On another note, not sure why you're unsatisfied with the new Star Wars continuity? I presume that's true if you're a big Star Trek fan--I always hovered on the edge of fandom, more irked by the concept, but still drawn to it anyway because, hey, science fiction. The reboot was (to me) the best thing that ever happened to Star Trek--the only things that annoyed me were the time travel business (pet peeve of mine; I hate time travel paradox stories) and all of the gratuitous wink and gun fan service references to the older material, which got to be distracting after a while.

Trey said...

@Joshua Dyal - "Modular elements." I like that.

As to Abrams Trek. I have no problem with the new continuity per se, and I am a big Star Trek fan, but I don't think that's the source of most of my complaints, as I've heard them echoed by people who are not ST fans nor really science fiction fans even.

The first film (enjoyable as it was) was marred by plot holes and logic flaws. To name a few: Nero just hangs out for 25 yrs (this bit was cut though, to be fair)? Spock is the only person in all of galactic civilization that can deliver the red matter to save Romulus? Really? one guy? Isolated, lonely Delta Vega is so close to Vulcan that it explodes hugely in the sky? Scotty and old Spock both just happen to be there? Where Kirk is marooned? And how is marooning responsible 23rd century behavior? There are no mid-level officers to take command of anything between the Captain and junior crew? And so on.
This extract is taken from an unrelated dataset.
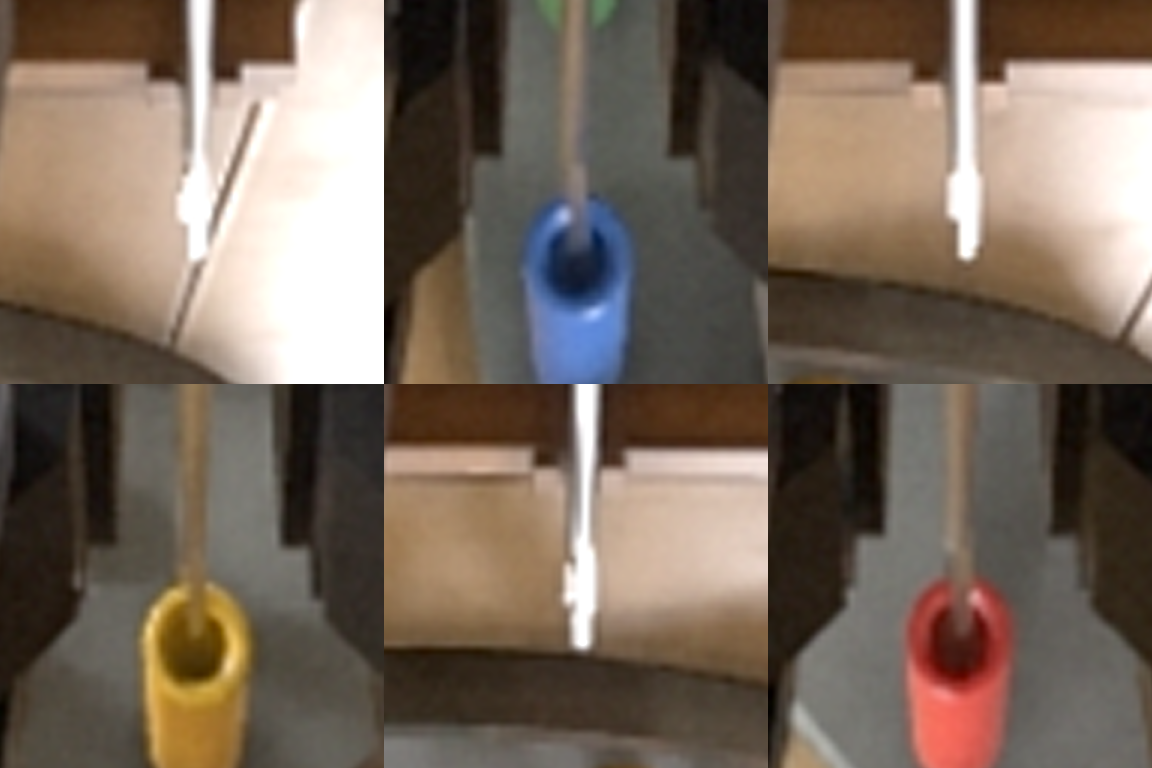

The new one makes a bit more sense (a bit: Why does Marcus give Kirk 72 torpedoes? Did he really think he would fire all 72 to kill one guy? Does no other superman-sickle have magic blood but Khan? Does Starfleet have absolutely no oversight by any civilian government or they just do what they want or their own?) but it wants to use too many elements from Wrath of Khan to no purpose (Why is Carol Marcus in this?) and tries to still resonant bits that are only meaningful if at all because of fanservice (KHAN!!!) and can just as easily serve to pull you out of the movie.